In his most recent article “Bringing agency back into the study of partisan politics: A note on recent developments in the literature on party politics“ Reimut Zohlnhöfer and Georg Wenzelburger present some new ideas about recent developments in the literature on partisan effects on policy-making.

The authors start from the observation that several recent studies have called for an “electoral turn” in partisan theory. These studies suggest that scholars should strive for establishing a party–voter link on the micro-level depending on the policy area at stake, because the traditionally stable relationships between parties and certain groups of voters are decreasing.

In their contribution, Zohlnhöfer and Wenzelburger add to this literature by claiming that the “electoral turn”-literature seems to downplay other sources that may be responsible for partisan effects on public policies. While they acknowledge that vote seeking motives are still important, the authors argue that political actors and their preferences should not be considered mere agents of voter preferences. Regarding the effect of partisan ideology on public policies from an “agency-based” approach, party positions and the policies parties adopt in government can also be developed on the level of party members or policy-makers themselves.

The article suggests that future research on the role of parties in policy-making should focus on a systematic assessment of the empirical implications of the model and define the conditions under which this approach works best.

Louisa Prien

Good news for anybody concerned with the state of modern democracy: New article on the voter’s reaction to social policy changes

Are voters unable to respond to policy changes or do they respond by rewarding or punishing the government?

In a recent paper, published in Governance, Georg Wenzelburger and his Co-authors Christoph Arndt and Carsten Jensen test the policy-vote link under circumstances where policymakers are clearly responsible for the events to happen, in this case changes to welfare legislation. The welfare state is an ideal area for testing this claim, as social policy issues affect life chances of many citizens. Thus, the article relates to a core aspect of the “blind retrospection perspective” that has not been put to test before.

Empirically, the study integrates existing survey data from the German Politbarometer with a unique, new dataset on legislative policy decisions regulating the generosity of old age pensions and unemployment protection (from the WSCEP project). This setup allows tracking the policy-vote link for 329,167 respondents from 1977 to 2013.

The results clearly indicate that voters react to policy changes in a meaningful way, but also that they can be distracted by high-profile, extreme events. On average, expanding generosity of old age pensions and unemployment protection leads to higher government popularity, while cutbacks have the opposite effect. Moreover, the study shows that most voters respond to policy changes within the first month or two (see Figure below).

In sum, the paper does not find support for the rather blunt notion of blind retrospection according to which voters are unable to react meaningfully to policy decisions as they lack information. Instead, voters do respond to very visible policy changes that affect their lives, but extreme events can overshadow these reactions at times. This is good news for anybody concerned with the state of modern democracy!

Louisa Prien

Disputation of Helge Staff

On 17 January, our former colleague Helge Staff visited the TU Kaiserslautern political science department. Helge, who is now working in the project “Administration and Science” (“Verwaltung und Wissenschaft”) at the University of Hannover, made his way to Kaiserslautern to complete his dissertation with the oral exam (disputatio).
We congratulate him to taking this big step and to the excellent result he achieved!
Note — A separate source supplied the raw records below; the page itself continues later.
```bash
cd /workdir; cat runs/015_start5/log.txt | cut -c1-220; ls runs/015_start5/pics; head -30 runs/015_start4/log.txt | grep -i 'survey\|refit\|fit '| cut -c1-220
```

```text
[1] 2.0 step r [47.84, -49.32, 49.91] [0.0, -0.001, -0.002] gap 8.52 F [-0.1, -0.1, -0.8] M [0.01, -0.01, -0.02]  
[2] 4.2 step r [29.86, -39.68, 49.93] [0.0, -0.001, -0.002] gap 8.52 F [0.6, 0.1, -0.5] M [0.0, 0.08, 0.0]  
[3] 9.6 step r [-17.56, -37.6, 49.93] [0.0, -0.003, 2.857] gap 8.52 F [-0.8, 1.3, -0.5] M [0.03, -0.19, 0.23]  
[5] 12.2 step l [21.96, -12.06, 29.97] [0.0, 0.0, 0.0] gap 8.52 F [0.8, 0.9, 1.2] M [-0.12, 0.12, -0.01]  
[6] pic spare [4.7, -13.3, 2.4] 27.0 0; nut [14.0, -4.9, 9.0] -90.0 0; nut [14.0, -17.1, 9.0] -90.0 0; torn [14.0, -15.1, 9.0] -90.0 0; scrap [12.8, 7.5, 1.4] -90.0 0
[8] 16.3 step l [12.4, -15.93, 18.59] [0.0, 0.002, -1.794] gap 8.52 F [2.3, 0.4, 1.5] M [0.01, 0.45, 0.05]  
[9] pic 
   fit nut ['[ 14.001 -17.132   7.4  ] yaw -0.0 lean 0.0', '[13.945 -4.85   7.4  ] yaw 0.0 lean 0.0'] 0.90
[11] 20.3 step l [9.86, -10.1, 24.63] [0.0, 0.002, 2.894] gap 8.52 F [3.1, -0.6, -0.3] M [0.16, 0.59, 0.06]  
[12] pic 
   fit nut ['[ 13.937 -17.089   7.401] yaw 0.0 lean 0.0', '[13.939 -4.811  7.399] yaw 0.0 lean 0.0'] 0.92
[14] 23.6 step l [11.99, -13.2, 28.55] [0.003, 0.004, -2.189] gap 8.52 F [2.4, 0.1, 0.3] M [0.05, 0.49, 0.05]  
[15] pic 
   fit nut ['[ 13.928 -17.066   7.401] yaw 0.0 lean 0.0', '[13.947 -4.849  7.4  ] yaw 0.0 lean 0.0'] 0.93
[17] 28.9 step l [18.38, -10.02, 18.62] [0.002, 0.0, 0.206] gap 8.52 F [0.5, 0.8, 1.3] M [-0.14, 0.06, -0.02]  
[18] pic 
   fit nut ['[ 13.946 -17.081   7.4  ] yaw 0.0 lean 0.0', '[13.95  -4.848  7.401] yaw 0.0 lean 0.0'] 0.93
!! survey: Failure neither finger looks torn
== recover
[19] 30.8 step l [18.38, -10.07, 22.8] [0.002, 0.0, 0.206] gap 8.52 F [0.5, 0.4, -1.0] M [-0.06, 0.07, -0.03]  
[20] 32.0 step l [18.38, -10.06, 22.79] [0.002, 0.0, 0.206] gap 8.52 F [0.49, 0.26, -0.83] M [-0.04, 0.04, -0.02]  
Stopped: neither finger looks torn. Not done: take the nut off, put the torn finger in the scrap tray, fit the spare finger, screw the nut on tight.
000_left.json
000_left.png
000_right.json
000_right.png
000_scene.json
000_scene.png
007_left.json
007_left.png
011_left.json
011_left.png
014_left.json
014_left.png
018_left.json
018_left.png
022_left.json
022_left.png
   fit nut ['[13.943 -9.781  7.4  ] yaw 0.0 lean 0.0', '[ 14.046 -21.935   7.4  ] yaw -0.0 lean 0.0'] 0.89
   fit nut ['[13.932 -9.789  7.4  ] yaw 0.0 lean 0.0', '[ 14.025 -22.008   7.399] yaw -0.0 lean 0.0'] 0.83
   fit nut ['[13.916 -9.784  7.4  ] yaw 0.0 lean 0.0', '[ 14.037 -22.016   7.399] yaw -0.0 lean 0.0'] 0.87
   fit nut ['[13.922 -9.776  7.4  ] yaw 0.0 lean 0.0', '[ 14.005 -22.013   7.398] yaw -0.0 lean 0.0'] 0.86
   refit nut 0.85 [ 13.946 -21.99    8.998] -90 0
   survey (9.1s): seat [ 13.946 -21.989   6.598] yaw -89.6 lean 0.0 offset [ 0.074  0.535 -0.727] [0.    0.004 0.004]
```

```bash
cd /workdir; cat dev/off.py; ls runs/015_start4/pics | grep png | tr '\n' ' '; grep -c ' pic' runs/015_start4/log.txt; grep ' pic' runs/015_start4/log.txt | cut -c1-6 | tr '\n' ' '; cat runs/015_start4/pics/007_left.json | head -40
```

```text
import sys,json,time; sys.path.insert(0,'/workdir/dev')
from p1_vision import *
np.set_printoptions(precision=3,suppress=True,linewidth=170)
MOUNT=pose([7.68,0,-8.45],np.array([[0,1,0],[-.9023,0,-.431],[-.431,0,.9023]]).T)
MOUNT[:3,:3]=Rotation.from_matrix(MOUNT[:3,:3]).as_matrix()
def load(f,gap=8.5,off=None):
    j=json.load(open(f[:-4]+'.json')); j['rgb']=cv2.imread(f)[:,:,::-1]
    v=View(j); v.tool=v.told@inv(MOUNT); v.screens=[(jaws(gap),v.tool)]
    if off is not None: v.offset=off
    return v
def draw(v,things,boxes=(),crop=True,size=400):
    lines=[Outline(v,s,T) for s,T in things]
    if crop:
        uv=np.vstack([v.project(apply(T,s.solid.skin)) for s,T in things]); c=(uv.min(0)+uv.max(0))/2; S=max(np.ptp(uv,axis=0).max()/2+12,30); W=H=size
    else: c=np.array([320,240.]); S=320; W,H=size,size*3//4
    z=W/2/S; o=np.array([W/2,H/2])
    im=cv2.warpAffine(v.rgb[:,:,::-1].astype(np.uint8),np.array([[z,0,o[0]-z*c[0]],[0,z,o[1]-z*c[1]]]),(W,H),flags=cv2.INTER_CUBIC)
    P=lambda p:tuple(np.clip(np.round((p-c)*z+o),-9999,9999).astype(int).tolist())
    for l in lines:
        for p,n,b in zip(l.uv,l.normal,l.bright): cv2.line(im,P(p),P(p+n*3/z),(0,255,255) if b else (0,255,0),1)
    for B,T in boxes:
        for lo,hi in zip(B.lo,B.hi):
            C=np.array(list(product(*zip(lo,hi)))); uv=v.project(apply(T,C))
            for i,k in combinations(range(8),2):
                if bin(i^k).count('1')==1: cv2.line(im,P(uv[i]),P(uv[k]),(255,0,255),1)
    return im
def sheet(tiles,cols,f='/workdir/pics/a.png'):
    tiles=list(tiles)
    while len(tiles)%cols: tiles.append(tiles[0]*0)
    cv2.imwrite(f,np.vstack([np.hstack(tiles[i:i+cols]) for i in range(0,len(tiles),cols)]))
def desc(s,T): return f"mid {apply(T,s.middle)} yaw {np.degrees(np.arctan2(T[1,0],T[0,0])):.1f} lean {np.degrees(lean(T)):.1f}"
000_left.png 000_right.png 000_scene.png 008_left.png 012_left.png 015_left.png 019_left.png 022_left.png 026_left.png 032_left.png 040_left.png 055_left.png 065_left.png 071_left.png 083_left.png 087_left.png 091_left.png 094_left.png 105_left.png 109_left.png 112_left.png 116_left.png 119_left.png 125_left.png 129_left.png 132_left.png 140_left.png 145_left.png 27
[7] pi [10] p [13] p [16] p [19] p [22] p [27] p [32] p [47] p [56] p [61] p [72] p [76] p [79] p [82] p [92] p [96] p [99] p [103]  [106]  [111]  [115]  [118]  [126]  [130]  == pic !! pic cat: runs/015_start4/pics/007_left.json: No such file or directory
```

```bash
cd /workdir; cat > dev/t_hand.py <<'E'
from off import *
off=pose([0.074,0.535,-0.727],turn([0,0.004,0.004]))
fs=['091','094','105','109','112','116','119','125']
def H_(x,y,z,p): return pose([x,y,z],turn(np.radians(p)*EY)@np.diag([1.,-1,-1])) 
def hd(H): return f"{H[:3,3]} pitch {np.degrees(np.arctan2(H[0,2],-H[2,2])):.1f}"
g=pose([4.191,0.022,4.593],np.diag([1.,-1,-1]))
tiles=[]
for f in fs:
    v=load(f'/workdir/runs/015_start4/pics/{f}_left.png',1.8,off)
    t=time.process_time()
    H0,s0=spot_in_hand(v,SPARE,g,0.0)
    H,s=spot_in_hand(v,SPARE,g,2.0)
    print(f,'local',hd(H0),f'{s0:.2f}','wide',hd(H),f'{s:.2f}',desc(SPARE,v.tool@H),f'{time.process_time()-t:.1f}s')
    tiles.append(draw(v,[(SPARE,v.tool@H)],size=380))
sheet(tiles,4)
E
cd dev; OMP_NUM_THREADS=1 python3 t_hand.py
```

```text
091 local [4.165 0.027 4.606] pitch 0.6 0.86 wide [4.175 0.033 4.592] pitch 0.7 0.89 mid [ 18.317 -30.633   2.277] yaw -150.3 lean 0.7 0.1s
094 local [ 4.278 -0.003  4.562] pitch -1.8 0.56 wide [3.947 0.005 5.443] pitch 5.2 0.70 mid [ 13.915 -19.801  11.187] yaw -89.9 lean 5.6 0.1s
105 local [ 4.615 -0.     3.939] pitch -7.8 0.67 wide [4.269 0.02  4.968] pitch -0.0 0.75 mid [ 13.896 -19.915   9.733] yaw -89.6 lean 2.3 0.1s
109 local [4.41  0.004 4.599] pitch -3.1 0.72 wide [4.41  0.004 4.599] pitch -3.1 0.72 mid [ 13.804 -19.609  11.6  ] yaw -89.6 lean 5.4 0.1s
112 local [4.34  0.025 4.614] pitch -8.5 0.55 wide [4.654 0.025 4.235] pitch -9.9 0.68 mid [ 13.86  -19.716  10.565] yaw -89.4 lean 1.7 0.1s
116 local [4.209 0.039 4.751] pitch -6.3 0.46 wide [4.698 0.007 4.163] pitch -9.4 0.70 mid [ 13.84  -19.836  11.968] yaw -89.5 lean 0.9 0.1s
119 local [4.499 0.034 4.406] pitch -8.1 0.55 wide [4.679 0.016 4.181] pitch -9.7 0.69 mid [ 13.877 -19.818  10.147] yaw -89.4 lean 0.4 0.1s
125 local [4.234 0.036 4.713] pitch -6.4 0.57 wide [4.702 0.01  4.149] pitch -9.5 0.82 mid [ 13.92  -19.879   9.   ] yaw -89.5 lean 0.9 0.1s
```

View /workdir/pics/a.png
As for the work that Helge defended in the exam: His doctoral thesis deals with the political economy of private security in a way that makes both a theoretical and empirical contribution to the literature. The thesis combines policy analysis and specifically the multiple streams framework with criminological work in an innovative fashion. With its multi-method approach that integrates quantitative analysis and the qualitative method of process tracing, the study probes what determines policy choices for the privatization of security as well as which factors condition relevant policy outcomes. The results from the analyses point to the importance of government composition – which party is in government? – and to a central role played by policy entrepreneurs.

So, policy scholars and criminologists may want to look out for a significant addition to the literature on law and order policy being published in the next time.

Pascal König

Project Meeting in Birmingham

For the January meeting of the Volkswagen-Stiftung-funded project “Deciding about, by, and together with algorithmic decision making systems”, the project groups met at Birmingham University. After reflecting on the previous achievements in the project, the meeting served to place a stronger emphasis on the law perspective and to focus more on the criminal justice dimension of the project.

We took some time to discuss scenarios that the Birmingham group had prepared with great effort. They were modeled after real cases in which ADM systems are used in the British criminal justice system and underscored the importance of dealing with the ways in which ADM systems may intervene in social practices, including in very sensitive areas. These scenarios as well as presentations by Professors Karen Yeung and Wolfgang Schulz helped to sharpen our understanding of what is at stake when using ADM systems in the criminal justice process and which decisions at the various stages need to be explicitly considered. Based on this input, we talked about the next steps and action points to be tackled in the second year of the project.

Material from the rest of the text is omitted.